1. What is the production of rabbits in the nth year of a rabbit farm whose production is generated by homogeneous recurrence relation \(a_n = 11a_{n-1}-30a_{n-2}\)? Solve the recurrence relation using the method of characteristic roots, with initial production of rabbits \(a_0=0\) and \(a_1=1\)

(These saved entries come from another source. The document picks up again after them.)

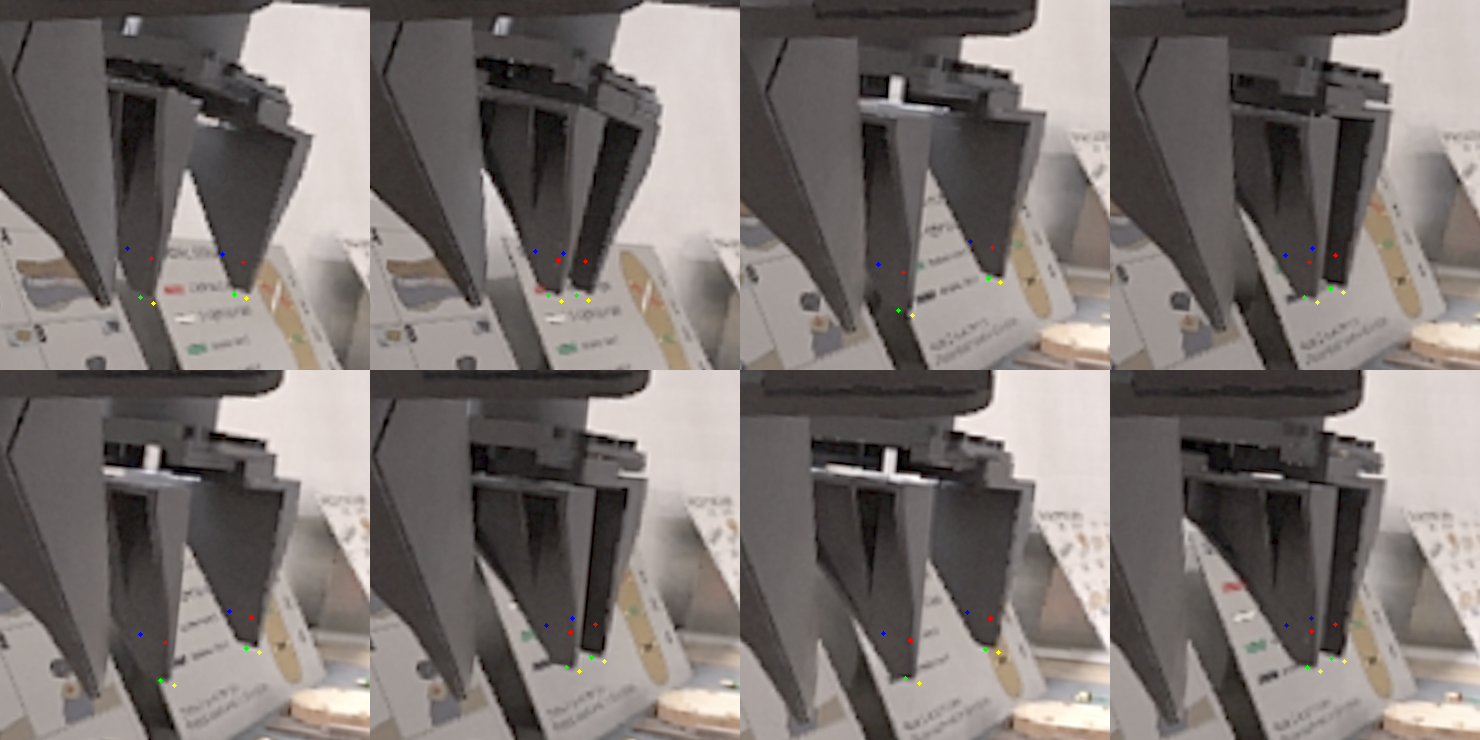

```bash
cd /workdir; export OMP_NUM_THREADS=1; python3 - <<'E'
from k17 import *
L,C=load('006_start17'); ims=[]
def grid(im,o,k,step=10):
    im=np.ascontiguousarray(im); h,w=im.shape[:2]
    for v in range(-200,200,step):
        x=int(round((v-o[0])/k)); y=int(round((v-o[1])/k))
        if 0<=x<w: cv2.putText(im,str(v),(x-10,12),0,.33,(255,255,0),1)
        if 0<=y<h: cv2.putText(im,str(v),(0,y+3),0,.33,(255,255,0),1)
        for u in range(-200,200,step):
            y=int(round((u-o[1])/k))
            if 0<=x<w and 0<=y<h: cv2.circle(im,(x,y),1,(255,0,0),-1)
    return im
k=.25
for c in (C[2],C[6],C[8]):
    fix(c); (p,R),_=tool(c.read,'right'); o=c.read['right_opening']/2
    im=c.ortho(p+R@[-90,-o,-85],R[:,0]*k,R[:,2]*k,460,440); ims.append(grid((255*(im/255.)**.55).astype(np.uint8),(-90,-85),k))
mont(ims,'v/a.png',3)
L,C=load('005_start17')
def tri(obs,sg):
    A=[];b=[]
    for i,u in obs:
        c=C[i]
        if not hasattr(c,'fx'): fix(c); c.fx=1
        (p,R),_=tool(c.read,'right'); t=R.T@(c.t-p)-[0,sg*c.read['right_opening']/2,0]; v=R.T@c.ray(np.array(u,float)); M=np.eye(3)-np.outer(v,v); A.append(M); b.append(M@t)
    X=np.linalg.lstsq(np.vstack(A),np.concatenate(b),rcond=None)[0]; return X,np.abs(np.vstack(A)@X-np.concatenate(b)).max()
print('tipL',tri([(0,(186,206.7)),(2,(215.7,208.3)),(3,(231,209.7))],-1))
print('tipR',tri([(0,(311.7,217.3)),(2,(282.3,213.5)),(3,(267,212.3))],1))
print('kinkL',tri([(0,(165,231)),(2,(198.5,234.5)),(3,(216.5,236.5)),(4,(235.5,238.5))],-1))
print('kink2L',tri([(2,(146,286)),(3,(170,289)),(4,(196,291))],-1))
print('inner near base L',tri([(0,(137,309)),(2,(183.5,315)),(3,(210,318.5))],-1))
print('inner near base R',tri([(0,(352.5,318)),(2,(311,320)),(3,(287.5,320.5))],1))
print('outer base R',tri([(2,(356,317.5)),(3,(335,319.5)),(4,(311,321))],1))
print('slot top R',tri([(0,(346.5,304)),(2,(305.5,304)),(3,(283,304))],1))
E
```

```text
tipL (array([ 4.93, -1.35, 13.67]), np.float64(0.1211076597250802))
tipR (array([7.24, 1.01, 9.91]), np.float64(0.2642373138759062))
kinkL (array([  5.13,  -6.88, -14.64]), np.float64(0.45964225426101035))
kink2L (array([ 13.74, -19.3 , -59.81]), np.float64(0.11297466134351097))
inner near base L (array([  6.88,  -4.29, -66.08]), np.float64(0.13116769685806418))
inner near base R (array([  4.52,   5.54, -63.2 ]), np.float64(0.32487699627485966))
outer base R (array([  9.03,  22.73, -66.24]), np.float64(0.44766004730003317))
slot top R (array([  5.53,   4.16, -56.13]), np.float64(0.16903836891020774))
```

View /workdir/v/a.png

  • According to (Levin, 2021, p.173), the plan for the solution is to find the characteristic equation, solve it for the characteristic roots, and then use the initial conditions to find the general formula for the sequence.

  • Find the characteristic equation of the recurrence relation:

\[ \begin{aligned} 11a_{n-1}-30a_{n-2} &= a_n \\ 11a_{n-1}-30a_{n-2} - a_n &= 0 \\ -11a_{n-1}+30a_{n-2} + a_n &= 0 \\ a &= -11 \\ b &= 30 \\ \end{aligned} \]
  • The characteristic equation is \(r^2-11r+30=0\), we solve it for the characteristic roots:
\[ \begin{aligned} r^2-11r+30 &= 0 \\ (r-6)(r-5) &= 0 \\ r1 &= 5 \\ r2 &= 6 \\ \end{aligned} \]
  • Let’s put the roots into the equation and find the constants from the initial conditions:
  • We got the general formula \(a_n = c_1(5)^n + c_2(6)^n\), let’s find \(c_1\) and \(c_2\) using the initial conditions.
  • we start by substituting \(n=0\) and \(n=1\) in the general formula and then solve the system of equations.
\[ \begin{aligned} a_0 &= c_1(5)^0 + c_2(6)^0 \\ &= c_1 + c_2 = 0 \text{ \_\_\_\_(1)} \\ a_1 &= c_1(5)^1 + c_2(6)^1 \\ &= 5c_1 + 6c_2 = 1 \\ &= 5c_1 + 6c_2 - 1 = 0 \text{ \_\_\_\_\_(2)} \\ \end{aligned} \]
  • Let’s solve the system of equations (1) and (2) to find \(c_1\) and \(c_2\) we find the \(c_1=-1\) and \(c_2=1\).
  • The final solution then would be:
\[ \begin{aligned} a_n &= -1(5)^n + 1(6)^n \\ &= -5^n + 6^n \\ \end{aligned} \]

Question 2

2. Solve the below non-homogeneous recurrence relation using the iteration method: \(a_n = a_{n-1}+2, n \geq 1, a_0=2\)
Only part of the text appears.